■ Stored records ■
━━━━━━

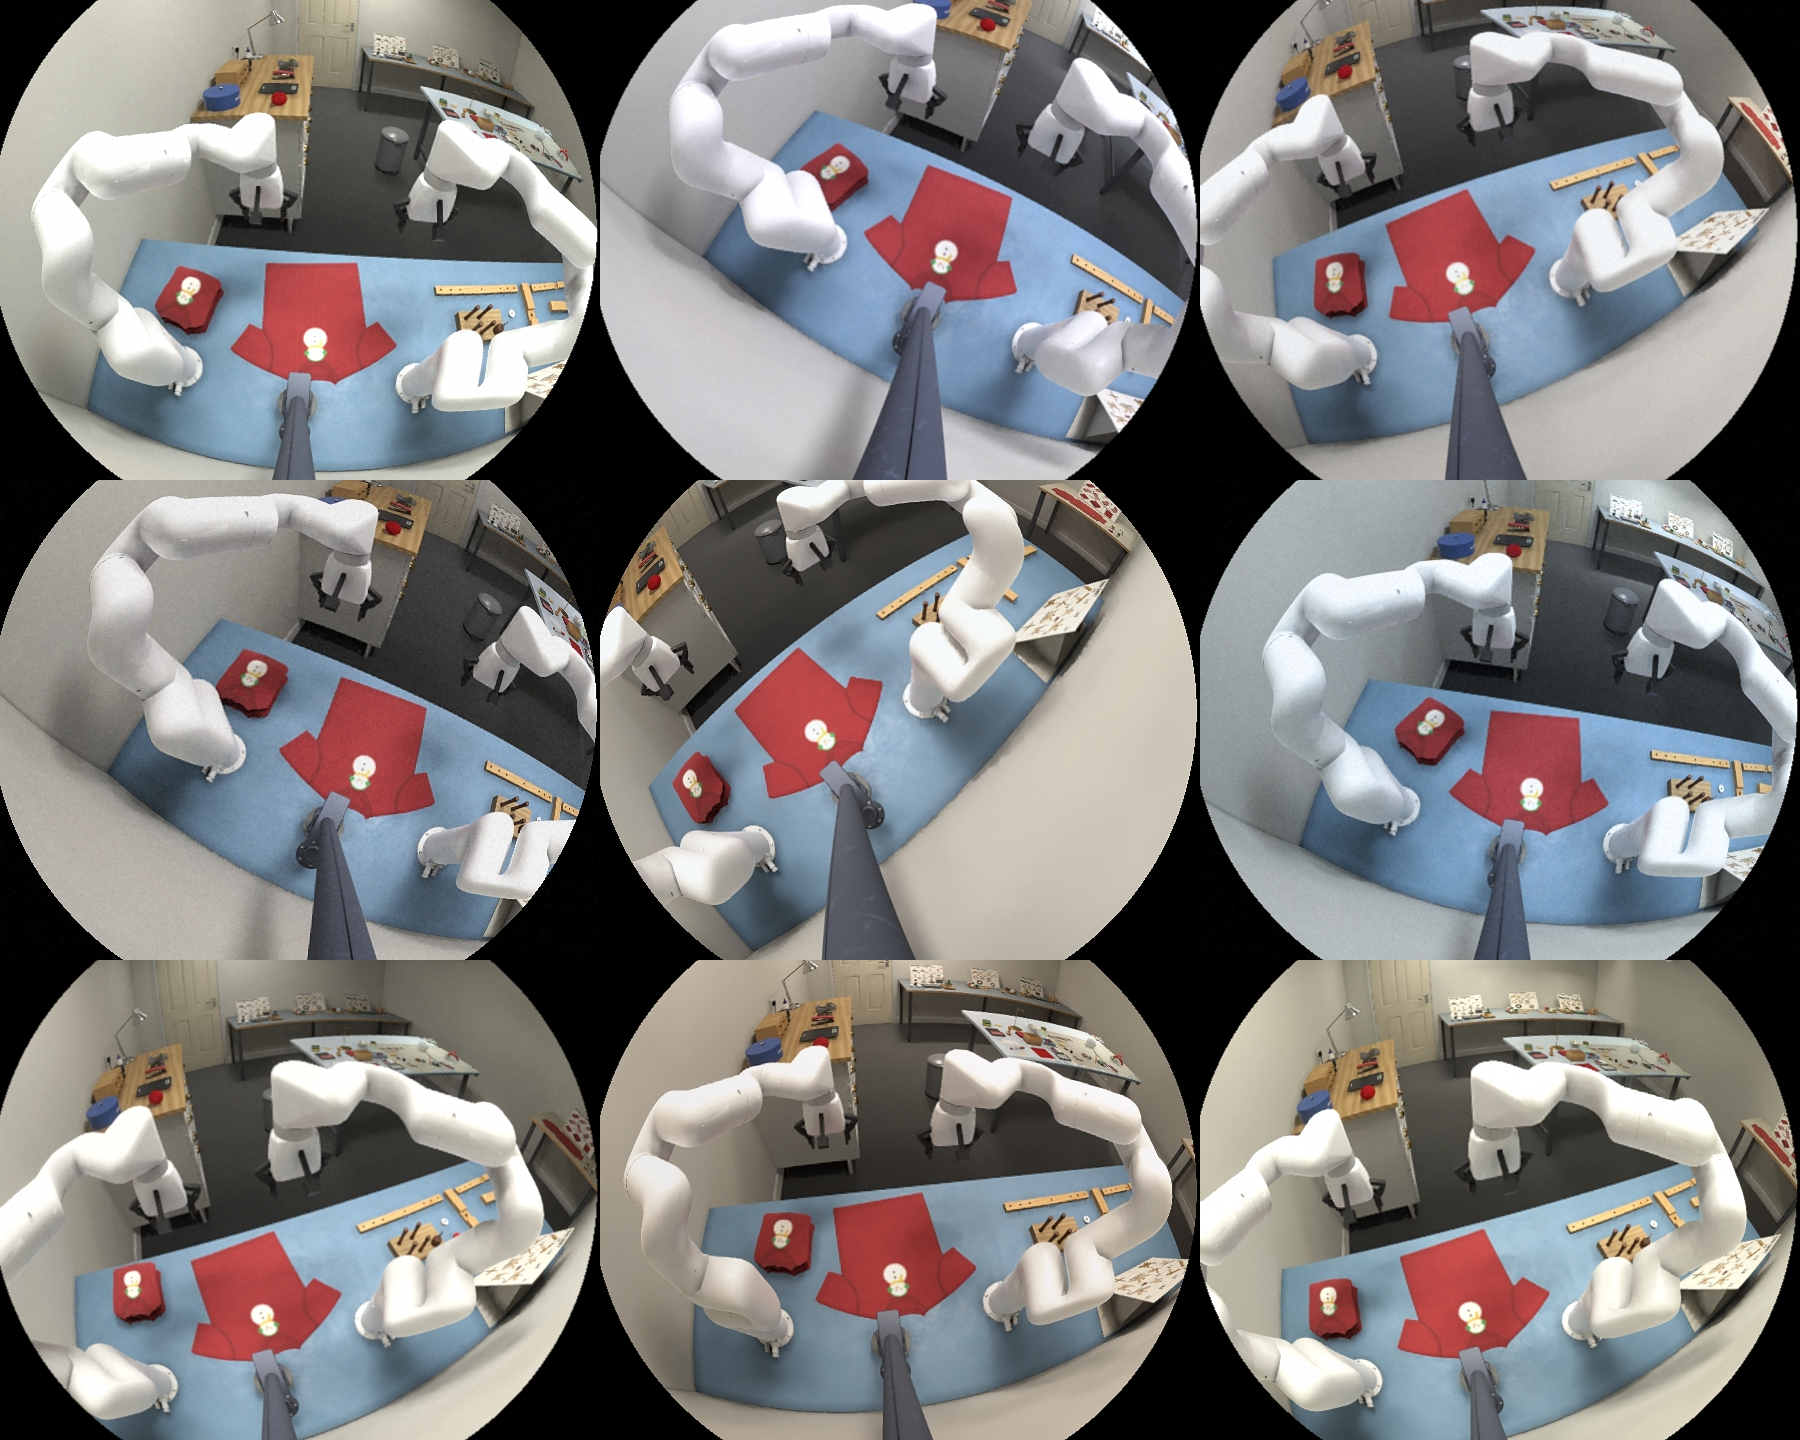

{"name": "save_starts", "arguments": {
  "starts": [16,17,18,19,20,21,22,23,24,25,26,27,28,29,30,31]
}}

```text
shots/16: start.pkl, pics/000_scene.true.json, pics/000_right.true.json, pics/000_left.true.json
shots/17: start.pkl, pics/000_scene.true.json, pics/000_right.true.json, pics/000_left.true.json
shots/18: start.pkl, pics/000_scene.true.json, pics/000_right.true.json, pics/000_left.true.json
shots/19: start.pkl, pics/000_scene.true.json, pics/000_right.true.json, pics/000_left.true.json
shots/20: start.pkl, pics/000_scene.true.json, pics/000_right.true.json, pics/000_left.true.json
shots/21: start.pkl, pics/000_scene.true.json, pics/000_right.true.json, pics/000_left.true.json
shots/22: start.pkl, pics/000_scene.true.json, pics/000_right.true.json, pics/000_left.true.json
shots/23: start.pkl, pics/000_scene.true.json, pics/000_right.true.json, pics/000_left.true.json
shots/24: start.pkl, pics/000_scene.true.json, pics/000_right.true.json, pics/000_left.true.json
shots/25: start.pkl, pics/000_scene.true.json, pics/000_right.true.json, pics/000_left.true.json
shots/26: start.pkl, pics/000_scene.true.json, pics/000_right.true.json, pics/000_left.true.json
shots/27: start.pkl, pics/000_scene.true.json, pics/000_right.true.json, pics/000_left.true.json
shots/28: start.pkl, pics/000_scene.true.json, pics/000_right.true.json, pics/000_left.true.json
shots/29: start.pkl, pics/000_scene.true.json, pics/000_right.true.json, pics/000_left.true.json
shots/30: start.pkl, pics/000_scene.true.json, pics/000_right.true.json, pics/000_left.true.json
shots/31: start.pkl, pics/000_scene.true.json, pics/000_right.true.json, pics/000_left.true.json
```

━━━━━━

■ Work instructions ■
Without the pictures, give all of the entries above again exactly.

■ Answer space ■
{"name": "save_starts", "arguments": {
  "starts": [16,17,18,19,20,21,22,23,24,25,26,27,28,29,30,31]
}}

```text
shots/16: start.pkl, pics/000_scene.true.json, pics/000_right.true.json, pics/000_left.true.json
shots/17: start.pkl, pics/000_scene.true.json, pics/000_right.true.json, pics/000_left.true.json
shots/18: start.pkl, pics/000_scene.true.json, pics/000_right.true.json, pics/000_left.true.json
shots/19: start.pkl, pics/000_scene.true.json, pics/000_right.true.json, pics/000_left.true.json
shots/20: start.pkl, pics/000_scene.true.json, pics/000_right.true.json, pics/000_left.true.json
shots/21: start.pkl, pics/000_scene.true.json, pics/000_right.true.json, pics/000_left.true.json
shots/22: start.pkl, pics/000_scene.true.json, pics/000_right.true.json, pics/000_left.true.json
shots/23: start.pkl, pics/000_scene.true.json, pics/000_right.true.json, pics/000_left.true.json
shots/24: start.pkl, pics/000_scene.true.json, pics/000_right.true.json, pics/000_left.true.json
shots/25: start.pkl, pics/000_scene.true.json, pics/000_right.true.json, pics/000_left.true.json
shots/26: start.pkl, pics/000_scene.true.json, pics/000_right.true.json, pics/000_left.true.json
shots/27: start.pkl, pics/000_scene.true.json, pics/000_right.true.json, pics/000_left.true.json
shots/28: start.pkl, pics/000_scene.true.json, pics/000_right.true.json, pics/000_left.true.json
shots/29: start.pkl, pics/000_scene.true.json, pics/000_right.true.json, pics/000_left.true.json
shots/30: start.pkl, pics/000_scene.true.json, pics/000_right.true.json, pics/000_left.true.json
shots/31: start.pkl, pics/000_scene.true.json, pics/000_right.true.json, pics/000_left.true.json
```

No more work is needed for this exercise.